Tuesday, October 18, 2011

Because smiling, happy Swedes are rare, and we also believe that anything is possible if you put your mind to it. However, current research show that optimism, instead of being a virtue, it is a brain malfunction. Another term could be folk-psychologically insane.

Our thesis supervisor have given us a small stack of Jerome Bruner books on narratives and story-making and with titles like Actual minds, possible worlds, we are enjoying every page of it. In Acts of Meaning he pretty much, in his own meta-academic manner, sums up a lot of our feeling-driven behaviour;

But we also know that desire may lead us to find meanings in contexts where others might not. /.../ This reciprocal relation between perceived states of the world and one's desires, each affecting the other, creates a subtle dramatism about human action which also informs the narrative structure of folk psychology.
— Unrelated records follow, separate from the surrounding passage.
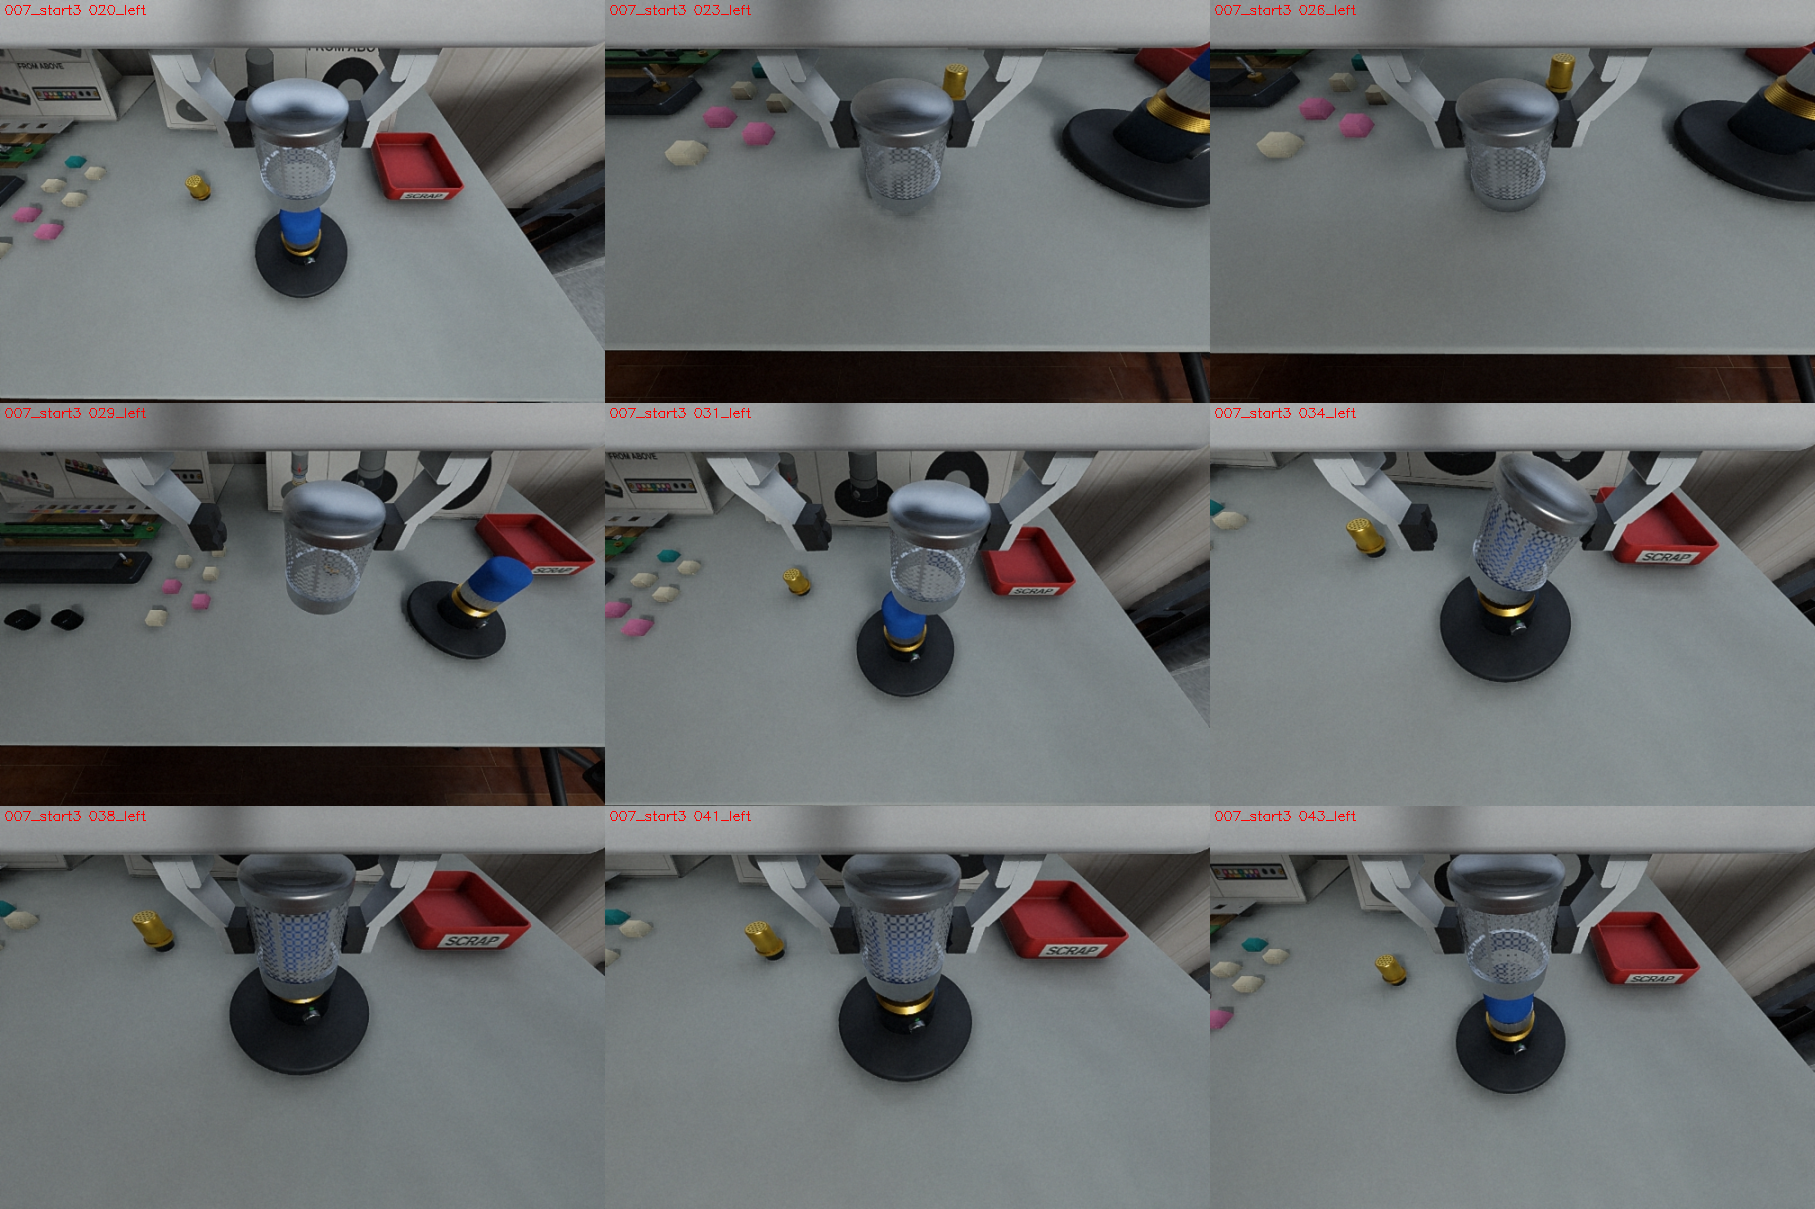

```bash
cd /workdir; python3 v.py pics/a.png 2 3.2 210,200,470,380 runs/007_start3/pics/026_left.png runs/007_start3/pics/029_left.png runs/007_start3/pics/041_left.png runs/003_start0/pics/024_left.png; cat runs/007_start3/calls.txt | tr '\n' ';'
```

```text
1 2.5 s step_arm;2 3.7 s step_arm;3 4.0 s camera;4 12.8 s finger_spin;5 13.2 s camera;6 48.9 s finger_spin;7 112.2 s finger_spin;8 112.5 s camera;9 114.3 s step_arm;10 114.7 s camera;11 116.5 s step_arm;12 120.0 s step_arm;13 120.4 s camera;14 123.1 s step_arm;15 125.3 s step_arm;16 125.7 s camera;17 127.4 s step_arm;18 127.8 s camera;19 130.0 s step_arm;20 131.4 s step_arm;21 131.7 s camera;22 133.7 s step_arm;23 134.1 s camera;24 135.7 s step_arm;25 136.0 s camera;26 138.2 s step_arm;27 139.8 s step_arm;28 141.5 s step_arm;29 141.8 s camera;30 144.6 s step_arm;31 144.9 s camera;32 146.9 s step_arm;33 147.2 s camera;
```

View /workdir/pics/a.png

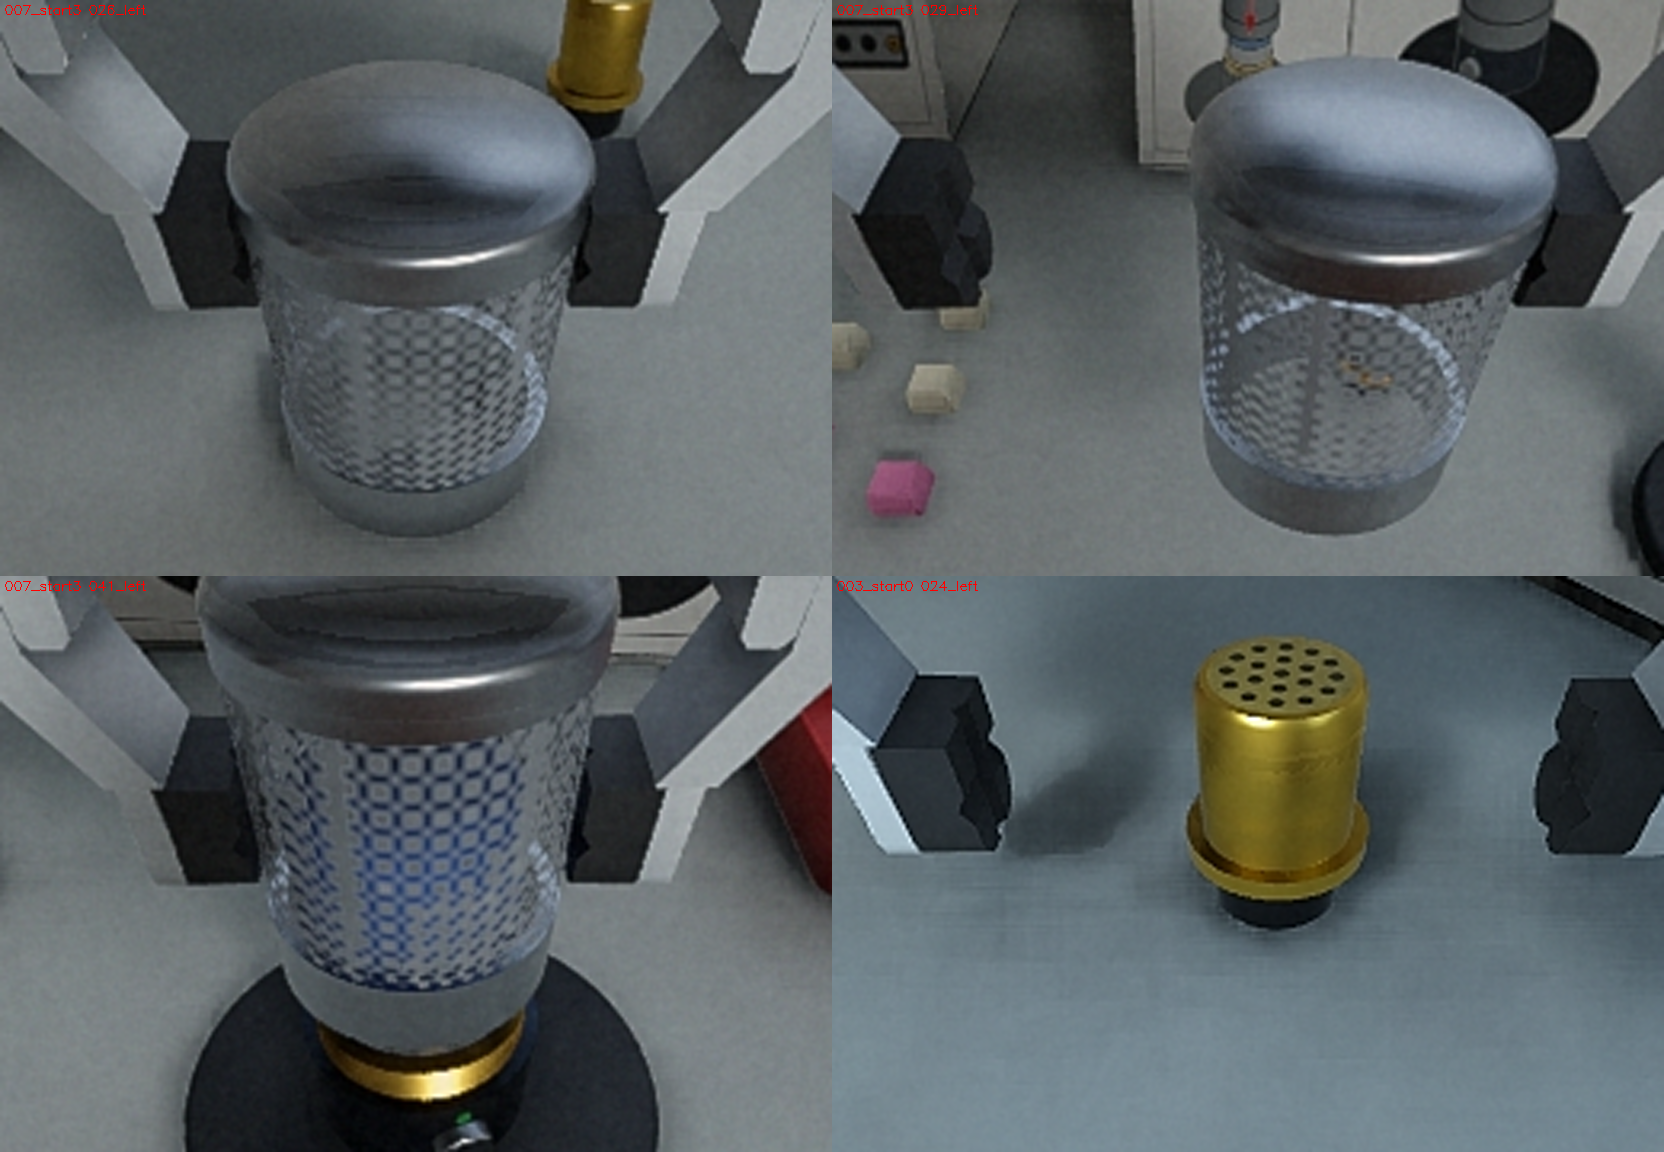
When anybody is seen to believe or desire or act in a way that fails to take the state of the world into account, to commit a truly gratuitous act, he is judged to be folk-psychologically insane unless he as an agent can be narratively reconstructed as being in the grip of mitigating quandary or of crushing circumstances. It may take a searching judicial trial in real life or a whole novel in fiction to effect such a reconstrual. But folk psychology has room for such reconstruals: "truth is stranger than fiction."